The afternoon has been rugby, drinking and eating. Christine, Becky, James, Jonathan and I decamped into the living room, where there was much bickering and teasing, but all in loving intent. We are essentially family.

Christine had to leave at twenty to four, so we cut the cake, but mine is still beside me, waiting for my tummy to have room for it. I’ll get there.

The 27th of February. 

Oh dear, I had another terrible night. It took me hours to fall asleep – I think on Tuesday night I might have a Zopiclone if things don’t improve. I would do it tonight, but I’d like to remember tomorrow. 
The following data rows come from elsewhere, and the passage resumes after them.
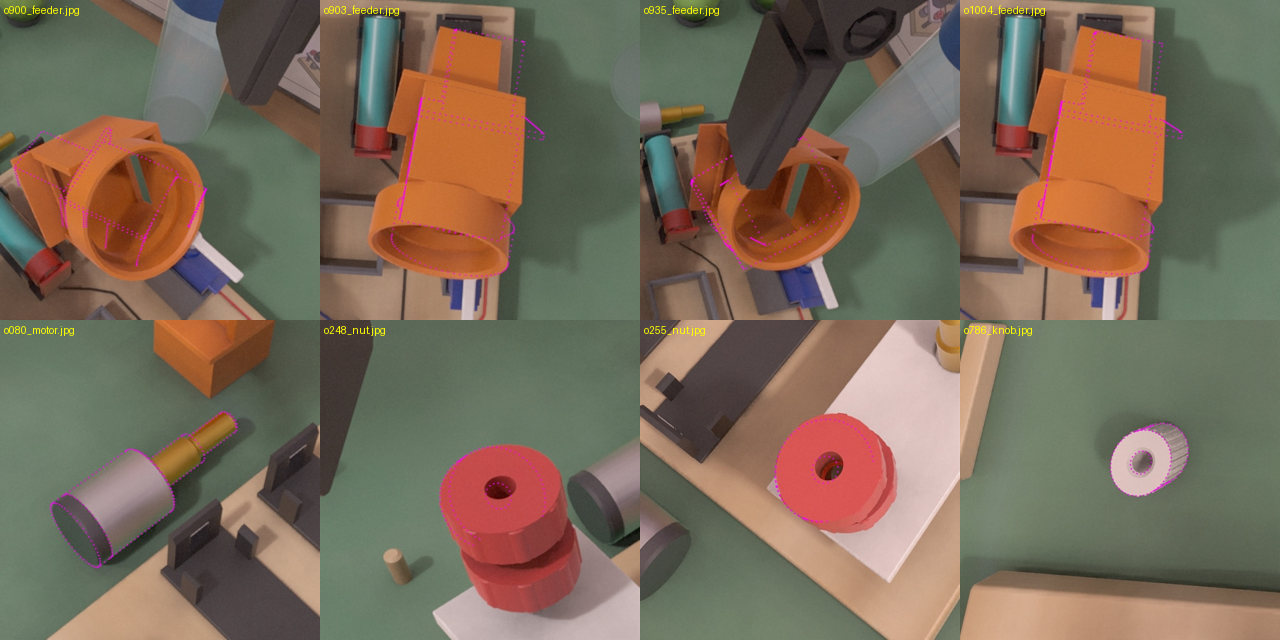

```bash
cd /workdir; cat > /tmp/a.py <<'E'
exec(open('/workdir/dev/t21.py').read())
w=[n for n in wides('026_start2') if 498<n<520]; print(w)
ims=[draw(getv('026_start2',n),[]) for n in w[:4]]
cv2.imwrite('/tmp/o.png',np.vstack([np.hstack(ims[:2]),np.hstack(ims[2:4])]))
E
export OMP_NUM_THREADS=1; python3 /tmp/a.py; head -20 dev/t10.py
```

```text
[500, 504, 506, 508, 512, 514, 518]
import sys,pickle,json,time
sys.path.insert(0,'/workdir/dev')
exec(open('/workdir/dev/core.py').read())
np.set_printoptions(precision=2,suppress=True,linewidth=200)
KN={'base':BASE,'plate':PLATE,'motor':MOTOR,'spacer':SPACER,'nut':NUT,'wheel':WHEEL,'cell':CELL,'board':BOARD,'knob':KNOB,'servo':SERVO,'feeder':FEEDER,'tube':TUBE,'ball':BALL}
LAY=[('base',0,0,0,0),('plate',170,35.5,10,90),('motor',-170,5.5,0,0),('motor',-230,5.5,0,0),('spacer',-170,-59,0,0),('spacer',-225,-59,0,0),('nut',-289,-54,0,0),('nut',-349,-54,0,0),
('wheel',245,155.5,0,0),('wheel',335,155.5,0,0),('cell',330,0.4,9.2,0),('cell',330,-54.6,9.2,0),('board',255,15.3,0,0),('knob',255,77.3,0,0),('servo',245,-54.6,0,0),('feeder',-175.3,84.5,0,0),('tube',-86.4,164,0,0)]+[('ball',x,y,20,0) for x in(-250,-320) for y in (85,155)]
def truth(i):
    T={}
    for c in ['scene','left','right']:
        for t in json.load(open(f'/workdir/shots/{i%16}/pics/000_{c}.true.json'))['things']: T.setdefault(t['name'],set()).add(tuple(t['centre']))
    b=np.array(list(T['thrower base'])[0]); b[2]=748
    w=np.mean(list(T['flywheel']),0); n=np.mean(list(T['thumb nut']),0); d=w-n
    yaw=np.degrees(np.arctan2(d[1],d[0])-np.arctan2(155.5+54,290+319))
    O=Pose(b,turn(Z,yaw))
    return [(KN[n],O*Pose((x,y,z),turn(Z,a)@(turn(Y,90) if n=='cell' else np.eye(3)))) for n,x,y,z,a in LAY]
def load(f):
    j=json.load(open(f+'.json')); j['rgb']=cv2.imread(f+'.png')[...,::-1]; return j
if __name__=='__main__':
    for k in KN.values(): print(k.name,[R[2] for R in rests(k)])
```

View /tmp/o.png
No excitement today. I rang the GP about getting some more stuff added to my repeat prescription, and left a message for Imelda, Andrew’s secretary, but she hasn’t called me back. Will try again in the morning. 

Otherwise, I have been crocheting, and Mommy and I watched the final three episodes of Case. It was not completely satisfying – I don’t see why the murderer had to get killed, instead of being put in prison, especially as they were on their way to arrest him. They’ve left it open for a second series (on a different thread) but I don’t know if we will bother.

I am very excited for Mommy’s birthday surprise tomorrow. I hope she enjoys it.

The 24th of February. 

Ugh, I feel like trash. Have done all day. I had a bad night, and got woken up early by the man who came to fit the carpet. Joy. It took longer than usual for me to get up and dressed, because I kept having to stop to breathe extra oxygen. 

Since then, I’ve kind of felt like I’m suffocating all day, so am trying to do very little. I can’t get a deep breath in, and neither my inhaler nor extra oxygen have helped. Just have to hope that a good sleep tonight sorts it out. 

Three good things to mention: the compression garment hurts less today, Christine has come home for the weekend, and NHS England have committed to definitely routinely funding second transplants! Finally, someone in there saw reason/had some compassion and the funding has been reinstated. 

The 25th of February. 

Breathing is very difficult and it is making life very tiresome. I am back at the stage where I am no longer capable of washing my own hair because the activity is too exhausting, and the shower is one of the few places I cannot take the oxygen. I have been able to take deep breaths though, so there’s that. 

Compression garment is back to being painful. Obviously yesterday was a fluke, worse luck. 

Had a really exciting afternoon – did my Cats Protection admin, which involved taking cats who were adopted last year off Catalog. Basically inputting all the microchip and neutering data, and all the adopters’ details. Really, very thrilling. Then, while not paying attention to the rugby, I worked on a new doily. I am such an old woman. 

This evening, we have been out to Tom’s Kitchen at The Mailbox for Mommy’s birthday (which is tomorrow). It didn’t start off brilliantly because Daddy insisted on parking on the street, so we got wet going in, then the disabled doors were broken, so we had to carry my wheelchair up steps to get inside. So I was annoyed, but then I got over myself. I had to have the truffled mac’n’cheese to start, because it is ridiculously delicious, then I had roasted pollock and pea risotto, and that was also excellent. I had no room for pudding though, and was very ready for my bed when we got home.